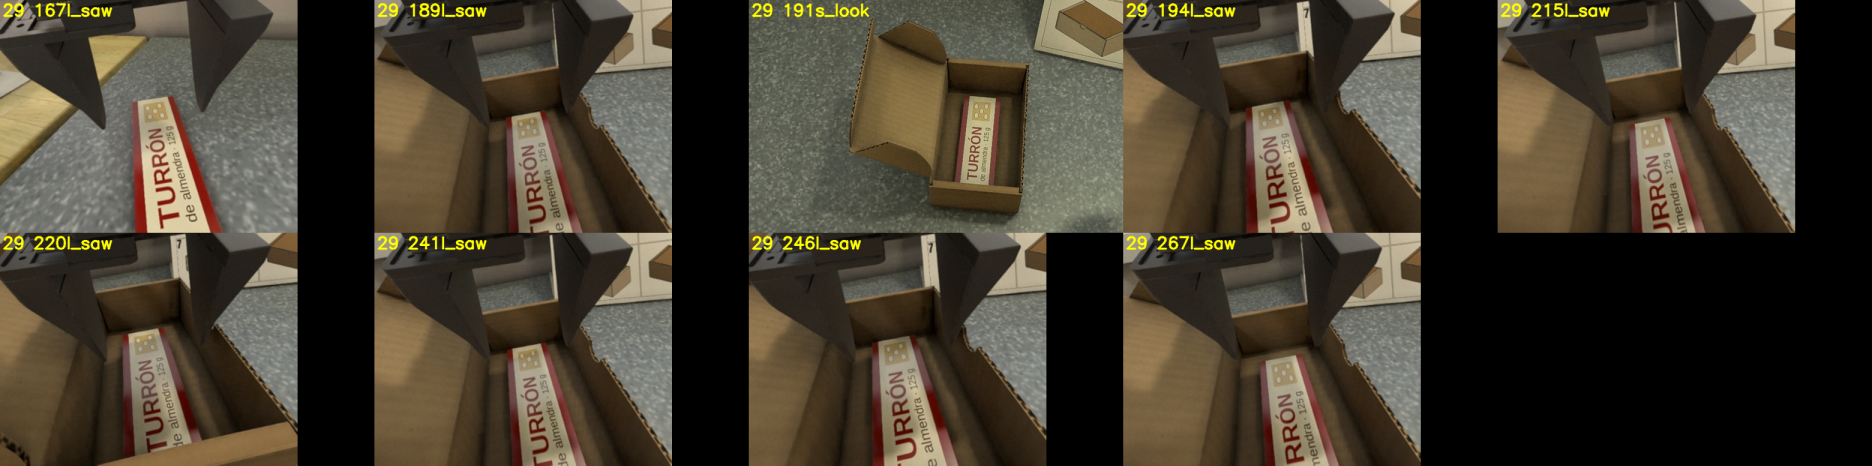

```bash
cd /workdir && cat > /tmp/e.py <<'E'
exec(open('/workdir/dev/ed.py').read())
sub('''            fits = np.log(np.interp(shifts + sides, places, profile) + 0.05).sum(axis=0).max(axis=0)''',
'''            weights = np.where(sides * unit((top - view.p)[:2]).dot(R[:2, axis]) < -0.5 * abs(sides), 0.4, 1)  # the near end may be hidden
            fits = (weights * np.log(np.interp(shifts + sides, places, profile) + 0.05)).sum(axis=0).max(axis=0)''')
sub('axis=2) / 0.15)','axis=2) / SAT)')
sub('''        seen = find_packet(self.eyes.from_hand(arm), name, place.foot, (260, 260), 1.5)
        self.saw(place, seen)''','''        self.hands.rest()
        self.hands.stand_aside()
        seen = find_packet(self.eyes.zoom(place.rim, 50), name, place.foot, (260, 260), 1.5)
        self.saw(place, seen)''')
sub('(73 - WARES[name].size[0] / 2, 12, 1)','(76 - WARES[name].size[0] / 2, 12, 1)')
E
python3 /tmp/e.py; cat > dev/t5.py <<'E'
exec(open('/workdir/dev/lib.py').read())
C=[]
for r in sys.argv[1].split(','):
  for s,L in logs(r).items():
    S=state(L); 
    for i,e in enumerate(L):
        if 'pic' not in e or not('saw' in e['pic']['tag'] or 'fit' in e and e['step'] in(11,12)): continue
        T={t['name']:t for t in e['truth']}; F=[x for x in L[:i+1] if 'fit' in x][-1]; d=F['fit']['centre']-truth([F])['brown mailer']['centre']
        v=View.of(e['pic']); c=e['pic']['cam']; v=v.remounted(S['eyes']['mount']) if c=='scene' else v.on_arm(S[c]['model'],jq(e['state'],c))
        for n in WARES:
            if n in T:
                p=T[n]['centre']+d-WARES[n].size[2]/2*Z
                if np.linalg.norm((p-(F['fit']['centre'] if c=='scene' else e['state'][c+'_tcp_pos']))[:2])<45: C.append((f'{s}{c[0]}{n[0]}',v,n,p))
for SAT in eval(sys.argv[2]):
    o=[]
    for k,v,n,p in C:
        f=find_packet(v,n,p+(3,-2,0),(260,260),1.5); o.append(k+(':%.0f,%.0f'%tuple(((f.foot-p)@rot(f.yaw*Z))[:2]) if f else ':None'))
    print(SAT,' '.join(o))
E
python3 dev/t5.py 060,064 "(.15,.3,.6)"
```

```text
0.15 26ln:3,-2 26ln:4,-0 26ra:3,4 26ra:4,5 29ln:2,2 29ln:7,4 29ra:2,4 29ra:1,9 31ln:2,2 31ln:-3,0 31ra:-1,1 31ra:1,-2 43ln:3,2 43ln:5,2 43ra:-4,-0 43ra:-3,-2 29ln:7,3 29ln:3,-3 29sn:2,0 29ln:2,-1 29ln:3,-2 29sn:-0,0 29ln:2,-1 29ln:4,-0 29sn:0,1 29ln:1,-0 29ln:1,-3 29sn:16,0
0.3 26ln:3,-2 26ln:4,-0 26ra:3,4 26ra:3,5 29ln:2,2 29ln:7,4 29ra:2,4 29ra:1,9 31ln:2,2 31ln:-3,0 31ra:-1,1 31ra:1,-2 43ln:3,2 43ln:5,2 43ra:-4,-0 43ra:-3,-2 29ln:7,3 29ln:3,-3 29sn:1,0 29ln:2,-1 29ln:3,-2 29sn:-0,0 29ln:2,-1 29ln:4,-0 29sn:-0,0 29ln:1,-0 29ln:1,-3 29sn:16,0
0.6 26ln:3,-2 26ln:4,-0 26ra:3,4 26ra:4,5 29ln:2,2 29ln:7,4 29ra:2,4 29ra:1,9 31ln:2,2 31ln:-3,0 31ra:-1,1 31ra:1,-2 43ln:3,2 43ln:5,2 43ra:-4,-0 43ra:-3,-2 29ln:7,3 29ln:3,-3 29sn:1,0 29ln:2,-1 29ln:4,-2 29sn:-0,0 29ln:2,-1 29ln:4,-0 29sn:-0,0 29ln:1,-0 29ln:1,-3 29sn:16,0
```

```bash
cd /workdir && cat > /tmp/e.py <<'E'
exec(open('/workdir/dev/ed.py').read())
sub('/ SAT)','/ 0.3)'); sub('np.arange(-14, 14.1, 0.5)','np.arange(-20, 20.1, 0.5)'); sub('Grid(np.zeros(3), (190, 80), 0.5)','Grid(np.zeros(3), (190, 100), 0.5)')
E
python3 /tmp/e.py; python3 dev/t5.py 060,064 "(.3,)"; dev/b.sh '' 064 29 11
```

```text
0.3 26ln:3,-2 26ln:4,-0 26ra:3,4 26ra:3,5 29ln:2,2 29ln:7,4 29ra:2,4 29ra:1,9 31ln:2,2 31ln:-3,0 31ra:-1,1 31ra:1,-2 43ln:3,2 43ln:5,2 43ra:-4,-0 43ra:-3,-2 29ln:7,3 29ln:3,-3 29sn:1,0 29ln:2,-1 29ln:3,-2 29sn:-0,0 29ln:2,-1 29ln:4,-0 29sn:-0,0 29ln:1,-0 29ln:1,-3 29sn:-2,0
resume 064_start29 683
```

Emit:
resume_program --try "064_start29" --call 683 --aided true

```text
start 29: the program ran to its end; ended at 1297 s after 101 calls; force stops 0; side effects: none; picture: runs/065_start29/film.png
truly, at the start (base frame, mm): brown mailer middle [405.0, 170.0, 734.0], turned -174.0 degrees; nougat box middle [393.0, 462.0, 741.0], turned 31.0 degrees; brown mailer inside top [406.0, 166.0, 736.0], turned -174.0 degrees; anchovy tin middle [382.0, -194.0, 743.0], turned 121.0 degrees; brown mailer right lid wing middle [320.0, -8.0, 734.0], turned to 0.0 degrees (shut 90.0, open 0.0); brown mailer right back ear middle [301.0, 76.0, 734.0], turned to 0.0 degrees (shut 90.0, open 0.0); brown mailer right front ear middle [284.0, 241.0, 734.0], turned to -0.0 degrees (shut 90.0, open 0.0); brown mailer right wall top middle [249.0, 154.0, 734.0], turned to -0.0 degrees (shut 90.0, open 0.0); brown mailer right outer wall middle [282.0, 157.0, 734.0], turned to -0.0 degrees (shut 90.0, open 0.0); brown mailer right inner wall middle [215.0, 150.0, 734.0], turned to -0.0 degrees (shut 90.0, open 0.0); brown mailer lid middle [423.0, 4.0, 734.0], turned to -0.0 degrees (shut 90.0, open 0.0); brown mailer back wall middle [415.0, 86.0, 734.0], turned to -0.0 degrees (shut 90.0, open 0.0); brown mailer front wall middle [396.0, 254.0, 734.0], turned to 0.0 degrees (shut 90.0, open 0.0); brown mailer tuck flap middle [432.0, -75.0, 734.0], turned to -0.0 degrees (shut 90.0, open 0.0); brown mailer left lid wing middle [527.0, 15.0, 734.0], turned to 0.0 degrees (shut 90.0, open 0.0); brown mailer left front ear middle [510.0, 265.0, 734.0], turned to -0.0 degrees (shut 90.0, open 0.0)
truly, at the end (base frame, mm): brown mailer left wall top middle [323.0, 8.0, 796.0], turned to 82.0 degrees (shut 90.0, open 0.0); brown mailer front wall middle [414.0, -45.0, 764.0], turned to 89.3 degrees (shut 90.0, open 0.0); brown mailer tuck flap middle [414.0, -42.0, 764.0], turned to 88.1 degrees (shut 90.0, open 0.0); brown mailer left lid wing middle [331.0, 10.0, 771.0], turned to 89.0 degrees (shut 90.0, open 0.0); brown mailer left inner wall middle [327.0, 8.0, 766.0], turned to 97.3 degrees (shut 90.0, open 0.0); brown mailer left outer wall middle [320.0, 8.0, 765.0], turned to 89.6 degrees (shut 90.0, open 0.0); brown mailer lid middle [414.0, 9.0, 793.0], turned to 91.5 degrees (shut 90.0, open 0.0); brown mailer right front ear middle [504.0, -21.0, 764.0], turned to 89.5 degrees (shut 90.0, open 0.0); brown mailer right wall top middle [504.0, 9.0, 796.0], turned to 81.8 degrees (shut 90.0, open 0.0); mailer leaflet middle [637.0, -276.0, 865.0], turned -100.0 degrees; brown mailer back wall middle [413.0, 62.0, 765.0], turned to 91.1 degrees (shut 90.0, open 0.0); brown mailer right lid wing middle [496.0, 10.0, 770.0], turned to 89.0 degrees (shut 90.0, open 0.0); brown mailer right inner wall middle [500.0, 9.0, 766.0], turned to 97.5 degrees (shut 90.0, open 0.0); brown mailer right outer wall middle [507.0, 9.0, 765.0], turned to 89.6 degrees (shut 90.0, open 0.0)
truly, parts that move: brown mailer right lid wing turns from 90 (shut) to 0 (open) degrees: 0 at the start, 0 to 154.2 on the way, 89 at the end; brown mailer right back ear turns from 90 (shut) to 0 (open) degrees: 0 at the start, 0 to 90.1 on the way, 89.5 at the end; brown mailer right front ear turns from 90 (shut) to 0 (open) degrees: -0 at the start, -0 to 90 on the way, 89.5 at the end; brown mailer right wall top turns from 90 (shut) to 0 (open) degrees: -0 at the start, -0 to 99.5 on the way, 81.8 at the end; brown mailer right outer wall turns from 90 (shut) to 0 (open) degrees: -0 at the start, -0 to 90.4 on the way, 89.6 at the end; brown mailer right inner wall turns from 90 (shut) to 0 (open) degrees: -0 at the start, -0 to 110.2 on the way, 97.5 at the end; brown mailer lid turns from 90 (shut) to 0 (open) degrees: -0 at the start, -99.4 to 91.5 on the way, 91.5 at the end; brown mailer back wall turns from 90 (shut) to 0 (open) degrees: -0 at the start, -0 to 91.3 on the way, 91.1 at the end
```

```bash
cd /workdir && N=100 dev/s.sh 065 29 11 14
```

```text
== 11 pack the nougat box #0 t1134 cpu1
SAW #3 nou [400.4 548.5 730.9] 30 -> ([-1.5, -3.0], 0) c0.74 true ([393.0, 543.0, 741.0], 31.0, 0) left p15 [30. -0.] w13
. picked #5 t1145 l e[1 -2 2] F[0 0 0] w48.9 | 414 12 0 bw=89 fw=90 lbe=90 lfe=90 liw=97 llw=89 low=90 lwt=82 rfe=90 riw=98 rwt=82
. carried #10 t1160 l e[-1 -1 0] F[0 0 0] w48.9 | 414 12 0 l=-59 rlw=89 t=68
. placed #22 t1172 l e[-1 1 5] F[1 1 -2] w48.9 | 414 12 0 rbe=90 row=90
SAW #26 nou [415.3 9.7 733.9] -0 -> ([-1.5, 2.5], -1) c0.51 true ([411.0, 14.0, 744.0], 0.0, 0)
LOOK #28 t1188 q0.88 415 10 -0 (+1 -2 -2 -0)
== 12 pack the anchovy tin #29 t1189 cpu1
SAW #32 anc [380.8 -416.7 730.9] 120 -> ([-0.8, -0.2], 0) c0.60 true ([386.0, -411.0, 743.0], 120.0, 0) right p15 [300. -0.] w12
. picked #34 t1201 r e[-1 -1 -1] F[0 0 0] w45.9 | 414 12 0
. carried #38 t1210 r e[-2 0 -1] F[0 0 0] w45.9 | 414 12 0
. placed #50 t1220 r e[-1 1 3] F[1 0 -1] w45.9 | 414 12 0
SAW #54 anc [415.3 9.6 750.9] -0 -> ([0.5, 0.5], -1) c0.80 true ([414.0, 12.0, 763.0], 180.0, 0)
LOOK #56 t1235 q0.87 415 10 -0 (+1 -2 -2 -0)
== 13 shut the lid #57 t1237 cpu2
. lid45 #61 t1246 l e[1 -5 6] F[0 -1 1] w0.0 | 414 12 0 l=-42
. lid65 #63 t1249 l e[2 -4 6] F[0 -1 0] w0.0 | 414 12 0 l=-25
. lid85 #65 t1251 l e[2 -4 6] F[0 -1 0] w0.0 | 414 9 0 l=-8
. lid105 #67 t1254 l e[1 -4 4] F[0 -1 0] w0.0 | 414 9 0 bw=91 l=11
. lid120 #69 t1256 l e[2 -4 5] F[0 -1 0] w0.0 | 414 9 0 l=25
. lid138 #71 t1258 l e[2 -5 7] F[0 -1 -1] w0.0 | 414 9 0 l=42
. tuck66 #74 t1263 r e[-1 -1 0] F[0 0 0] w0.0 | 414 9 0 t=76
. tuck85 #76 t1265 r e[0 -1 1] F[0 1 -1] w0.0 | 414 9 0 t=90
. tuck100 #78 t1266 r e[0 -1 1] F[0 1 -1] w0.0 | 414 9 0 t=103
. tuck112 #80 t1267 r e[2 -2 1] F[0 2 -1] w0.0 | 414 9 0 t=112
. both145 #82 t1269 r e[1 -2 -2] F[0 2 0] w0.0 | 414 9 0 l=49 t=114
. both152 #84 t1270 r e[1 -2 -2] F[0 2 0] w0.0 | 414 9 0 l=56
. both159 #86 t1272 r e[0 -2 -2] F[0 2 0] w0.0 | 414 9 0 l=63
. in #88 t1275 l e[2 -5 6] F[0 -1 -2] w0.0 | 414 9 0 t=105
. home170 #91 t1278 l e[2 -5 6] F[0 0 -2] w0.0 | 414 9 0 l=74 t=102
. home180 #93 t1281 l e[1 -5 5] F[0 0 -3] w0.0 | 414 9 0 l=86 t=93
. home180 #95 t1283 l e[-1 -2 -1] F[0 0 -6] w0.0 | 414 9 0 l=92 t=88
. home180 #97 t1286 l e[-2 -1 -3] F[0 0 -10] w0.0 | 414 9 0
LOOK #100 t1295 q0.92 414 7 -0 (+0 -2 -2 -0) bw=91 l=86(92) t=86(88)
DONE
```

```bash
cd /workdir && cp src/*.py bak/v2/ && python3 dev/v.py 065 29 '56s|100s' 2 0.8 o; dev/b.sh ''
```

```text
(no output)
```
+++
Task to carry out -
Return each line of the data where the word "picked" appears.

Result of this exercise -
. picked #5 t1145 l e[1 -2 2] F[0 0 0] w48.9 | 414 12 0 bw=89 fw=90 lbe=90 lfe=90 liw=97 llw=89 low=90 lwt=82 rfe=90 riw=98 rwt=82
. picked #34 t1201 r e[-1 -1 -1] F[0 0 0] w45.9 | 414 12 0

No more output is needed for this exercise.